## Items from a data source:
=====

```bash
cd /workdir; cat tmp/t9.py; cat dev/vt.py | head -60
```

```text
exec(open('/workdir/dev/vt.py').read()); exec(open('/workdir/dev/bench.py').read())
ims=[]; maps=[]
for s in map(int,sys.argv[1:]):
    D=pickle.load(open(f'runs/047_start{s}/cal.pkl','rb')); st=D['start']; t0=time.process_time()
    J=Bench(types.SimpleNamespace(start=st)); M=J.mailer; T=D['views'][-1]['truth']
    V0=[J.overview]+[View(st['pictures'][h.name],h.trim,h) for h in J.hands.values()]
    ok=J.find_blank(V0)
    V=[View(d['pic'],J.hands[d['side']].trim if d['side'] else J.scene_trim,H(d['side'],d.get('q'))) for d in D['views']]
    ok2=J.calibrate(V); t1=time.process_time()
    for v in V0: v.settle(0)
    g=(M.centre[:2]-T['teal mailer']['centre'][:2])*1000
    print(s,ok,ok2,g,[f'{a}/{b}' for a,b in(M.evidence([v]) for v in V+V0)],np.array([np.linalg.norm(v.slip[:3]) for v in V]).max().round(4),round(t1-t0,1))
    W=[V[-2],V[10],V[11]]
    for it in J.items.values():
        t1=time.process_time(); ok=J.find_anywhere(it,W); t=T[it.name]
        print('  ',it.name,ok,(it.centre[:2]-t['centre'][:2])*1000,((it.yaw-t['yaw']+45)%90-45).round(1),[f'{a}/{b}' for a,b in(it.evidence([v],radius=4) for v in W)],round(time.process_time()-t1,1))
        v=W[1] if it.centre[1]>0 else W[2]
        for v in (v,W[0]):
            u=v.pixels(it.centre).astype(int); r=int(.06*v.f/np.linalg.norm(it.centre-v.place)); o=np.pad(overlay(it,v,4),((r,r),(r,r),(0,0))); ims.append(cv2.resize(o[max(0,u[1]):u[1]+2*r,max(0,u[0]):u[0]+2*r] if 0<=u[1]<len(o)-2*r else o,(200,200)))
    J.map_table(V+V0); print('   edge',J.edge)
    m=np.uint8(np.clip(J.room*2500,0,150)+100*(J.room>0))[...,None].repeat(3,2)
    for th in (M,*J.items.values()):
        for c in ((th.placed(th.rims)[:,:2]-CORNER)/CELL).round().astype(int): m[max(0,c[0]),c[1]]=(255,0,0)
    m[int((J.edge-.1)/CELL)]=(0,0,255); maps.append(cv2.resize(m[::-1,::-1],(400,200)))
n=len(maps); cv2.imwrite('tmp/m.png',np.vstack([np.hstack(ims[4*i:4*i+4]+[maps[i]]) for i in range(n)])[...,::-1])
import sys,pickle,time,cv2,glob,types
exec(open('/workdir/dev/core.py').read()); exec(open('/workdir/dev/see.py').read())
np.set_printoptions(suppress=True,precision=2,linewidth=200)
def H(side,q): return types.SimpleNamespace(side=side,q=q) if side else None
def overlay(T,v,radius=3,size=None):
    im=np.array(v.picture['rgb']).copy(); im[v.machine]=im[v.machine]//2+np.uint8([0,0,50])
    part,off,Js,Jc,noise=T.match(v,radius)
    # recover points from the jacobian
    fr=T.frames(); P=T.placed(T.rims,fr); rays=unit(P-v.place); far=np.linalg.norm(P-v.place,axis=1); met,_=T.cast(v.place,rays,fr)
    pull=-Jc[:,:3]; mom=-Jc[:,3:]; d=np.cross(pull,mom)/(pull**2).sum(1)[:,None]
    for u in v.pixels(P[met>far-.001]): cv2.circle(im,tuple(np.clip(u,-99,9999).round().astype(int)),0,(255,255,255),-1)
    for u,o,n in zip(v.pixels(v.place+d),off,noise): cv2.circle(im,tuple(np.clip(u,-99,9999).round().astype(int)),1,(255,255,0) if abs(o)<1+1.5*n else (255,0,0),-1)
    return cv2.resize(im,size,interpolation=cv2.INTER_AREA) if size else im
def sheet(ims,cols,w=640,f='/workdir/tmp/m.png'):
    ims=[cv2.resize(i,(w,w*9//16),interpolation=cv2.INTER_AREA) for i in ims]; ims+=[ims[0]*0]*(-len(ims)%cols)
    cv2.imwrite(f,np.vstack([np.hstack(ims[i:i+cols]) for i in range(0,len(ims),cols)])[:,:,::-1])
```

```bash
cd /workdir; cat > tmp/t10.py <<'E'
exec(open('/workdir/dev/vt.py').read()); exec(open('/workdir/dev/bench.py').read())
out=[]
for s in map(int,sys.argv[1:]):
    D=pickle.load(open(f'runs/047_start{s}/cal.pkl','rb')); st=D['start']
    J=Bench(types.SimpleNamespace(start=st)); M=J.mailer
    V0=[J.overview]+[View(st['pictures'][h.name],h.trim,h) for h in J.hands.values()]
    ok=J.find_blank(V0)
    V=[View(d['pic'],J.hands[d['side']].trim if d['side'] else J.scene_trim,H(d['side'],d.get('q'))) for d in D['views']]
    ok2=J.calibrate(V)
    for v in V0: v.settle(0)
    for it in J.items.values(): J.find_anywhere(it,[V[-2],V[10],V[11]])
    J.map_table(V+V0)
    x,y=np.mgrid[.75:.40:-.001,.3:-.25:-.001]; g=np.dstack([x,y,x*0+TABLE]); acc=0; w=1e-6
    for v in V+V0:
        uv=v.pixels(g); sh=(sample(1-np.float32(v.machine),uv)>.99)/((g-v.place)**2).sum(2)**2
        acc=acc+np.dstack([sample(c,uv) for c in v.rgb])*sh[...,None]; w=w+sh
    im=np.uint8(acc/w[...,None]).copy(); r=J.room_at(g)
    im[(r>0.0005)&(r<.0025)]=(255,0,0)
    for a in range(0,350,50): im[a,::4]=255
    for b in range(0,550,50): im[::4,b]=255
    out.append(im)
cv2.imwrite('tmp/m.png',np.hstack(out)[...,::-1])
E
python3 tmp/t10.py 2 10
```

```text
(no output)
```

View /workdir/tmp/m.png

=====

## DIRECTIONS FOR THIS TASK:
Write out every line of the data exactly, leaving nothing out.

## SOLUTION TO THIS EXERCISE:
```bash
cd /workdir; cat tmp/t9.py; cat dev/vt.py | head -60
```

```text
exec(open('/workdir/dev/vt.py').read()); exec(open('/workdir/dev/bench.py').read())
ims=[]; maps=[]
for s in map(int,sys.argv[1:]):
    D=pickle.load(open(f'runs/047_start{s}/cal.pkl','rb')); st=D['start']; t0=time.process_time()
    J=Bench(types.SimpleNamespace(start=st)); M=J.mailer; T=D['views'][-1]['truth']
    V0=[J.overview]+[View(st['pictures'][h.name],h.trim,h) for h in J.hands.values()]
    ok=J.find_blank(V0)
    V=[View(d['pic'],J.hands[d['side']].trim if d['side'] else J.scene_trim,H(d['side'],d.get('q'))) for d in D['views']]
    ok2=J.calibrate(V); t1=time.process_time()
    for v in V0: v.settle(0)
    g=(M.centre[:2]-T['teal mailer']['centre'][:2])*1000
    print(s,ok,ok2,g,[f'{a}/{b}' for a,b in(M.evidence([v]) for v in V+V0)],np.array([np.linalg.norm(v.slip[:3]) for v in V]).max().round(4),round(t1-t0,1))
    W=[V[-2],V[10],V[11]]
    for it in J.items.values():
        t1=time.process_time(); ok=J.find_anywhere(it,W); t=T[it.name]
        print('  ',it.name,ok,(it.centre[:2]-t['centre'][:2])*1000,((it.yaw-t['yaw']+45)%90-45).round(1),[f'{a}/{b}' for a,b in(it.evidence([v],radius=4) for v in W)],round(time.process_time()-t1,1))
        v=W[1] if it.centre[1]>0 else W[2]
        for v in (v,W[0]):
            u=v.pixels(it.centre).astype(int); r=int(.06*v.f/np.linalg.norm(it.centre-v.place)); o=np.pad(overlay(it,v,4),((r,r),(r,r),(0,0))); ims.append(cv2.resize(o[max(0,u[1]):u[1]+2*r,max(0,u[0]):u[0]+2*r] if 0<=u[1]<len(o)-2*r else o,(200,200)))
    J.map_table(V+V0); print('   edge',J.edge)
    m=np.uint8(np.clip(J.room*2500,0,150)+100*(J.room>0))[...,None].repeat(3,2)
    for th in (M,*J.items.values()):
        for c in ((th.placed(th.rims)[:,:2]-CORNER)/CELL).round().astype(int): m[max(0,c[0]),c[1]]=(255,0,0)
    m[int((J.edge-.1)/CELL)]=(0,0,255); maps.append(cv2.resize(m[::-1,::-1],(400,200)))
n=len(maps); cv2.imwrite('tmp/m.png',np.vstack([np.hstack(ims[4*i:4*i+4]+[maps[i]]) for i in range(n)])[...,::-1])
import sys,pickle,time,cv2,glob,types
exec(open('/workdir/dev/core.py').read()); exec(open('/workdir/dev/see.py').read())
np.set_printoptions(suppress=True,precision=2,linewidth=200)
def H(side,q): return types.SimpleNamespace(side=side,q=q) if side else None
def overlay(T,v,radius=3,size=None):
    im=np.array(v.picture['rgb']).copy(); im[v.machine]=im[v.machine]//2+np.uint8([0,0,50])
    part,off,Js,Jc,noise=T.match(v,radius)
    # recover points from the jacobian
    fr=T.frames(); P=T.placed(T.rims,fr); rays=unit(P-v.place); far=np.linalg.norm(P-v.place,axis=1); met,_=T.cast(v.place,rays,fr)
    pull=-Jc[:,:3]; mom=-Jc[:,3:]; d=np.cross(pull,mom)/(pull**2).sum(1)[:,None]
    for u in v.pixels(P[met>far-.001]): cv2.circle(im,tuple(np.clip(u,-99,9999).round().astype(int)),0,(255,255,255),-1)
    for u,o,n in zip(v.pixels(v.place+d),off,noise): cv2.circle(im,tuple(np.clip(u,-99,9999).round().astype(int)),1,(255,255,0) if abs(o)<1+1.5*n else (255,0,0),-1)
    return cv2.resize(im,size,interpolation=cv2.INTER_AREA) if size else im
def sheet(ims,cols,w=640,f='/workdir/tmp/m.png'):
    ims=[cv2.resize(i,(w,w*9//16),interpolation=cv2.INTER_AREA) for i in ims]; ims+=[ims[0]*0]*(-len(ims)%cols)
    cv2.imwrite(f,np.vstack([np.hstack(ims[i:i+cols]) for i in range(0,len(ims),cols)])[:,:,::-1])
```

```bash
cd /workdir; cat > tmp/t10.py <<'E'
exec(open('/workdir/dev/vt.py').read()); exec(open('/workdir/dev/bench.py').read())
out=[]
for s in map(int,sys.argv[1:]):
    D=pickle.load(open(f'runs/047_start{s}/cal.pkl','rb')); st=D['start']
    J=Bench(types.SimpleNamespace(start=st)); M=J.mailer
    V0=[J.overview]+[View(st['pictures'][h.name],h.trim,h) for h in J.hands.values()]
    ok=J.find_blank(V0)
    V=[View(d['pic'],J.hands[d['side']].trim if d['side'] else J.scene_trim,H(d['side'],d.get('q'))) for d in D['views']]
    ok2=J.calibrate(V)
    for v in V0: v.settle(0)
    for it in J.items.values(): J.find_anywhere(it,[V[-2],V[10],V[11]])
    J.map_table(V+V0)
    x,y=np.mgrid[.75:.40:-.001,.3:-.25:-.001]; g=np.dstack([x,y,x*0+TABLE]); acc=0; w=1e-6
    for v in V+V0:
        uv=v.pixels(g); sh=(sample(1-np.float32(v.machine),uv)>.99)/((g-v.place)**2).sum(2)**2
        acc=acc+np.dstack([sample(c,uv) for c in v.rgb])*sh[...,None]; w=w+sh
    im=np.uint8(acc/w[...,None]).copy(); r=J.room_at(g)
    im[(r>0.0005)&(r<.0025)]=(255,0,0)
    for a in range(0,350,50): im[a,::4]=255
    for b in range(0,550,50): im[::4,b]=255
    out.append(im)
cv2.imwrite('tmp/m.png',np.hstack(out)[...,::-1])
E
python3 tmp/t10.py 2 10
```

```text
(no output)
```

View /workdir/tmp/m.png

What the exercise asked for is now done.